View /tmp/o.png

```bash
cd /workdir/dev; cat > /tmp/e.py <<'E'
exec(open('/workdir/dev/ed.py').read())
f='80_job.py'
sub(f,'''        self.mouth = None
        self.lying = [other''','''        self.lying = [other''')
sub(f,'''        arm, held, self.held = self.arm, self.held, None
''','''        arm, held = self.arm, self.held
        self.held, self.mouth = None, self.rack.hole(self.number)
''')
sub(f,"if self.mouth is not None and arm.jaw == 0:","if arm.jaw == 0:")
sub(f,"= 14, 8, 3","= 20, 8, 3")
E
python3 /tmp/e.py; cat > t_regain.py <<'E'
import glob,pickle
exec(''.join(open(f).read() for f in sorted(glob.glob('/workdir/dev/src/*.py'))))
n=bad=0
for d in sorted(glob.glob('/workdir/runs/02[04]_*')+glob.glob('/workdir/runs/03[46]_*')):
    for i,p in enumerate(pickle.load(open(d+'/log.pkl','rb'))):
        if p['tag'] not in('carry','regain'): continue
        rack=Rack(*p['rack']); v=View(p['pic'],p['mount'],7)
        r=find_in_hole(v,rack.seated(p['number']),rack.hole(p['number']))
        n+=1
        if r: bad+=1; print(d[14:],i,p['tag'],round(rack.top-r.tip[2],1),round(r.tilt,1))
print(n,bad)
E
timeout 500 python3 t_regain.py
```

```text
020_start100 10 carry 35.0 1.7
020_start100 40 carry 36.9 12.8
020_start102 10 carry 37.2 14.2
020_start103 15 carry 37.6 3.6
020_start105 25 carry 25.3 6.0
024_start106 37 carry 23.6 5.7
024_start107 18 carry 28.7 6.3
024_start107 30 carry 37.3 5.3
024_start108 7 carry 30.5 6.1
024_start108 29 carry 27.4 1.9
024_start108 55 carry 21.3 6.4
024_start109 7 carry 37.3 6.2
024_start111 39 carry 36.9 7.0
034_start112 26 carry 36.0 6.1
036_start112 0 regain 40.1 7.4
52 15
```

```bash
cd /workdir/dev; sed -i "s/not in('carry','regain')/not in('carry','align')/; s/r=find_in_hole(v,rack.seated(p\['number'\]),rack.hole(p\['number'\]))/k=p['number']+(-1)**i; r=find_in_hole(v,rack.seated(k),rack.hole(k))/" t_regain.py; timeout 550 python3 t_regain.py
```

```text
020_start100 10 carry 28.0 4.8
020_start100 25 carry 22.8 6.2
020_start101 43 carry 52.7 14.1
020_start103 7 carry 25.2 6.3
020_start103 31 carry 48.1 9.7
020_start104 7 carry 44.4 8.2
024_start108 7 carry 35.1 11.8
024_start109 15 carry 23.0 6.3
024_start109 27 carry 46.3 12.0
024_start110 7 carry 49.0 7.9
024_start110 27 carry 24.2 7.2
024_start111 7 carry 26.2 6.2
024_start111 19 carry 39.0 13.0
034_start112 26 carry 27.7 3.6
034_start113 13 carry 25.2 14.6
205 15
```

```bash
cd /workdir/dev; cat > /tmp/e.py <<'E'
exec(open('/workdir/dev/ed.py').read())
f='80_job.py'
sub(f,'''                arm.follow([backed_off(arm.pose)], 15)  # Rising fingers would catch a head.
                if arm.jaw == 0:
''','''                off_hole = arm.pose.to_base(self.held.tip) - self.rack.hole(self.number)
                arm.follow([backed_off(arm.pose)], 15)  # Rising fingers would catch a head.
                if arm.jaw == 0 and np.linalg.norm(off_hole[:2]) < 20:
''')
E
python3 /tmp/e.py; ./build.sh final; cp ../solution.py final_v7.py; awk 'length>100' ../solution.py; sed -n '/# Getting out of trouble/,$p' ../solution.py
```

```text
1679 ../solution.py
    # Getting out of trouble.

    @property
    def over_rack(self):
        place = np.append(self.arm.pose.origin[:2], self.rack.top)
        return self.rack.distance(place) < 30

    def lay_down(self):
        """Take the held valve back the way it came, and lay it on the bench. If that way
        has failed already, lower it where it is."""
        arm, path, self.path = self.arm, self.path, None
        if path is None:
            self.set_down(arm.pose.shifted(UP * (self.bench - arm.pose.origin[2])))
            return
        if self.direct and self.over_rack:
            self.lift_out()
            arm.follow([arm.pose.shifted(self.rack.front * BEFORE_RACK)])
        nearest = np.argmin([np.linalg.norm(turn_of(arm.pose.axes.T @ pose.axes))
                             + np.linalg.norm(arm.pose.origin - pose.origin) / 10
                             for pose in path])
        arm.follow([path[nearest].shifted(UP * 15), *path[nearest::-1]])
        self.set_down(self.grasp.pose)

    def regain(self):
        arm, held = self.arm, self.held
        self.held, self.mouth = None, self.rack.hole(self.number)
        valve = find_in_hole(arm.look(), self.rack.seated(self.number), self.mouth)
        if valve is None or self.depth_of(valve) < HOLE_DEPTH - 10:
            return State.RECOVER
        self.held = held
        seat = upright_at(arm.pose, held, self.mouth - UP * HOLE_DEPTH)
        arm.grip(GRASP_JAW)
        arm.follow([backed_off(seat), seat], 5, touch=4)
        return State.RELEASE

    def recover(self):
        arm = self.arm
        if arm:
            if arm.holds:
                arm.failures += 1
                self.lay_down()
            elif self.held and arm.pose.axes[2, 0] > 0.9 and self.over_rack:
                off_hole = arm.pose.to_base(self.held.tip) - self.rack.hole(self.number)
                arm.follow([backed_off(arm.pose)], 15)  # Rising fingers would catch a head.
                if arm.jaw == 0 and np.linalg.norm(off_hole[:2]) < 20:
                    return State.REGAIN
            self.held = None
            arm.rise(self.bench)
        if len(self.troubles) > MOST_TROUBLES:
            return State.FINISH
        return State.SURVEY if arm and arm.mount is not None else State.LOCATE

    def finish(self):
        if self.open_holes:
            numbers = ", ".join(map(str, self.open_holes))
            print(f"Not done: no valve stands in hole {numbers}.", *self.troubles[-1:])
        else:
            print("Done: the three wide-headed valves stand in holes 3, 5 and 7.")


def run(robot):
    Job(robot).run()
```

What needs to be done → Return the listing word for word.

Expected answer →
View /tmp/o.png

```bash
cd /workdir/dev; cat > /tmp/e.py <<'E'
exec(open('/workdir/dev/ed.py').read())
f='80_job.py'
sub(f,'''        self.mouth = None
        self.lying = [other''','''        self.lying = [other''')
sub(f,'''        arm, held, self.held = self.arm, self.held, None
''','''        arm, held = self.arm, self.held
        self.held, self.mouth = None, self.rack.hole(self.number)
''')
sub(f,"if self.mouth is not None and arm.jaw == 0:","if arm.jaw == 0:")
sub(f,"= 14, 8, 3","= 20, 8, 3")
E
python3 /tmp/e.py; cat > t_regain.py <<'E'
import glob,pickle
exec(''.join(open(f).read() for f in sorted(glob.glob('/workdir/dev/src/*.py'))))
n=bad=0
for d in sorted(glob.glob('/workdir/runs/02[04]_*')+glob.glob('/workdir/runs/03[46]_*')):
    for i,p in enumerate(pickle.load(open(d+'/log.pkl','rb'))):
        if p['tag'] not in('carry','regain'): continue
        rack=Rack(*p['rack']); v=View(p['pic'],p['mount'],7)
        r=find_in_hole(v,rack.seated(p['number']),rack.hole(p['number']))
        n+=1
        if r: bad+=1; print(d[14:],i,p['tag'],round(rack.top-r.tip[2],1),round(r.tilt,1))
print(n,bad)
E
timeout 500 python3 t_regain.py
```

```text
020_start100 10 carry 35.0 1.7
020_start100 40 carry 36.9 12.8
020_start102 10 carry 37.2 14.2
020_start103 15 carry 37.6 3.6
020_start105 25 carry 25.3 6.0
024_start106 37 carry 23.6 5.7
024_start107 18 carry 28.7 6.3
024_start107 30 carry 37.3 5.3
024_start108 7 carry 30.5 6.1
024_start108 29 carry 27.4 1.9
024_start108 55 carry 21.3 6.4
024_start109 7 carry 37.3 6.2
024_start111 39 carry 36.9 7.0
034_start112 26 carry 36.0 6.1
036_start112 0 regain 40.1 7.4
52 15
```

```bash
cd /workdir/dev; sed -i "s/not in('carry','regain')/not in('carry','align')/; s/r=find_in_hole(v,rack.seated(p\['number'\]),rack.hole(p\['number'\]))/k=p['number']+(-1)**i; r=find_in_hole(v,rack.seated(k),rack.hole(k))/" t_regain.py; timeout 550 python3 t_regain.py
```

```text
020_start100 10 carry 28.0 4.8
020_start100 25 carry 22.8 6.2
020_start101 43 carry 52.7 14.1
020_start103 7 carry 25.2 6.3
020_start103 31 carry 48.1 9.7
020_start104 7 carry 44.4 8.2
024_start108 7 carry 35.1 11.8
024_start109 15 carry 23.0 6.3
024_start109 27 carry 46.3 12.0
024_start110 7 carry 49.0 7.9
024_start110 27 carry 24.2 7.2
024_start111 7 carry 26.2 6.2
024_start111 19 carry 39.0 13.0
034_start112 26 carry 27.7 3.6
034_start113 13 carry 25.2 14.6
205 15
```

```bash
cd /workdir/dev; cat > /tmp/e.py <<'E'
exec(open('/workdir/dev/ed.py').read())
f='80_job.py'
sub(f,'''                arm.follow([backed_off(arm.pose)], 15)  # Rising fingers would catch a head.
                if arm.jaw == 0:
''','''                off_hole = arm.pose.to_base(self.held.tip) - self.rack.hole(self.number)
                arm.follow([backed_off(arm.pose)], 15)  # Rising fingers would catch a head.
                if arm.jaw == 0 and np.linalg.norm(off_hole[:2]) < 20:
''')
E
python3 /tmp/e.py; ./build.sh final; cp ../solution.py final_v7.py; awk 'length>100' ../solution.py; sed -n '/# Getting out of trouble/,$p' ../solution.py
```

```text
1679 ../solution.py
    # Getting out of trouble.

    @property
    def over_rack(self):
        place = np.append(self.arm.pose.origin[:2], self.rack.top)
        return self.rack.distance(place) < 30

    def lay_down(self):
        """Take the held valve back the way it came, and lay it on the bench. If that way
        has failed already, lower it where it is."""
        arm, path, self.path = self.arm, self.path, None
        if path is None:
            self.set_down(arm.pose.shifted(UP * (self.bench - arm.pose.origin[2])))
            return
        if self.direct and self.over_rack:
            self.lift_out()
            arm.follow([arm.pose.shifted(self.rack.front * BEFORE_RACK)])
        nearest = np.argmin([np.linalg.norm(turn_of(arm.pose.axes.T @ pose.axes))
                             + np.linalg.norm(arm.pose.origin - pose.origin) / 10
                             for pose in path])
        arm.follow([path[nearest].shifted(UP * 15), *path[nearest::-1]])
        self.set_down(self.grasp.pose)

    def regain(self):
        arm, held = self.arm, self.held
        self.held, self.mouth = None, self.rack.hole(self.number)
        valve = find_in_hole(arm.look(), self.rack.seated(self.number), self.mouth)
        if valve is None or self.depth_of(valve) < HOLE_DEPTH - 10:
            return State.RECOVER
        self.held = held
        seat = upright_at(arm.pose, held, self.mouth - UP * HOLE_DEPTH)
        arm.grip(GRASP_JAW)
        arm.follow([backed_off(seat), seat], 5, touch=4)
        return State.RELEASE

    def recover(self):
        arm = self.arm
        if arm:
            if arm.holds:
                arm.failures += 1
                self.lay_down()
            elif self.held and arm.pose.axes[2, 0] > 0.9 and self.over_rack:
                off_hole = arm.pose.to_base(self.held.tip) - self.rack.hole(self.number)
                arm.follow([backed_off(arm.pose)], 15)  # Rising fingers would catch a head.
                if arm.jaw == 0 and np.linalg.norm(off_hole[:2]) < 20:
                    return State.REGAIN
            self.held = None
            arm.rise(self.bench)
        if len(self.troubles) > MOST_TROUBLES:
            return State.FINISH
        return State.SURVEY if arm and arm.mount is not None else State.LOCATE

    def finish(self):
        if self.open_holes:
            numbers = ", ".join(map(str, self.open_holes))
            print(f"Not done: no valve stands in hole {numbers}.", *self.troubles[-1:])
        else:
            print("Done: the three wide-headed valves stand in holes 3, 5 and 7.")


def run(robot):
    Job(robot).run()
```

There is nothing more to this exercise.